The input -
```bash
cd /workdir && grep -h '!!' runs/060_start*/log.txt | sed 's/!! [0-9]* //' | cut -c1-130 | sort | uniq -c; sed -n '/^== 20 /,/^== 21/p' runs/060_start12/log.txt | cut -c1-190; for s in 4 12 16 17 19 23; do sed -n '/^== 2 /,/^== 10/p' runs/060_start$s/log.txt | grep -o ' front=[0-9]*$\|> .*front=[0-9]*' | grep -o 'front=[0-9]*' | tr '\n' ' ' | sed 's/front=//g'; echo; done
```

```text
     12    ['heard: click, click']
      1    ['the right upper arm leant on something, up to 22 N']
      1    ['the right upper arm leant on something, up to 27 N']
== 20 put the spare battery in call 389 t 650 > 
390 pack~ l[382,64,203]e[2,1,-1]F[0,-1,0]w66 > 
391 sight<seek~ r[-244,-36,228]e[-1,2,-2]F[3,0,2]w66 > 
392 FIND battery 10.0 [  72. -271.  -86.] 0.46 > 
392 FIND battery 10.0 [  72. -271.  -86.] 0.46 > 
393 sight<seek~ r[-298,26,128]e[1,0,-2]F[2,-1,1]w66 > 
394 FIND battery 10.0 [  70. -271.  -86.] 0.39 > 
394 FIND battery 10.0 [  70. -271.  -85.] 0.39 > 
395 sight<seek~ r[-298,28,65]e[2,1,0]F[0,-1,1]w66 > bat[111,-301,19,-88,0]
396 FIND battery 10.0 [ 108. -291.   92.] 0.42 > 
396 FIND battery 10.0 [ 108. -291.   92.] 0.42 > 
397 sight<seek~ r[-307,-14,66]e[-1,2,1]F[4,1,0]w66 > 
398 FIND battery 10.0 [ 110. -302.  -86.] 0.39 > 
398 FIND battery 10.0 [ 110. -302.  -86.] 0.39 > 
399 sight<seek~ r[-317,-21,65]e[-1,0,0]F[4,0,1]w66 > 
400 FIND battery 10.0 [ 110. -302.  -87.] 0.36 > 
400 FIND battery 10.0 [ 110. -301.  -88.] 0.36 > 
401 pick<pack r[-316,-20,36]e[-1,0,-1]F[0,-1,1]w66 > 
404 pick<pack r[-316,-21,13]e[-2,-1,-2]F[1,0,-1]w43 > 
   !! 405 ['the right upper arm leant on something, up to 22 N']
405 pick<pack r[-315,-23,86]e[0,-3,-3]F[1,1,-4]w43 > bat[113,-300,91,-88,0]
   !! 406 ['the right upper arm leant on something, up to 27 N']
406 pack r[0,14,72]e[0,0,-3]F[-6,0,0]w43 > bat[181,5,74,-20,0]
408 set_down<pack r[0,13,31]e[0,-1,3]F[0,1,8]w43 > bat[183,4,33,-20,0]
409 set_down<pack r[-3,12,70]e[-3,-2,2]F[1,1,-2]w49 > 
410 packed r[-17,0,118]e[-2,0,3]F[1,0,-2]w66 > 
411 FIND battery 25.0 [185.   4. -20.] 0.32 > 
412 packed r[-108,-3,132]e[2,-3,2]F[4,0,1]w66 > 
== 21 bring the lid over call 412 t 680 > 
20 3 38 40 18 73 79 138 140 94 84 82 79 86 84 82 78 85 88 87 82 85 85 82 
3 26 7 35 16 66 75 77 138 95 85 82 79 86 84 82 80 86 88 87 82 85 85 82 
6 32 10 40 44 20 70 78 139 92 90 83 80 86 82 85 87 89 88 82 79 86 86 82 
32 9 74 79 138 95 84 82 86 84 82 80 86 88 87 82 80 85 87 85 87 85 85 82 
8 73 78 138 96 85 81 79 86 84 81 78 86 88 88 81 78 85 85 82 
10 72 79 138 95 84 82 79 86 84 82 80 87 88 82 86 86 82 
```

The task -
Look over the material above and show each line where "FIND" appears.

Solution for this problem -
392 FIND battery 10.0 [  72. -271.  -86.] 0.46 > 
392 FIND battery 10.0 [  72. -271.  -86.] 0.46 > 
394 FIND battery 10.0 [  70. -271.  -86.] 0.39 > 
394 FIND battery 10.0 [  70. -271.  -85.] 0.39 > 
396 FIND battery 10.0 [ 108. -291.   92.] 0.42 > 
396 FIND battery 10.0 [ 108. -291.   92.] 0.42 > 
398 FIND battery 10.0 [ 110. -302.  -86.] 0.39 > 
398 FIND battery 10.0 [ 110. -302.  -86.] 0.39 > 
400 FIND battery 10.0 [ 110. -302.  -87.] 0.36 > 
400 FIND battery 10.0 [ 110. -301.  -88.] 0.36 > 
411 FIND battery 25.0 [185.   4. -20.] 0.32 > 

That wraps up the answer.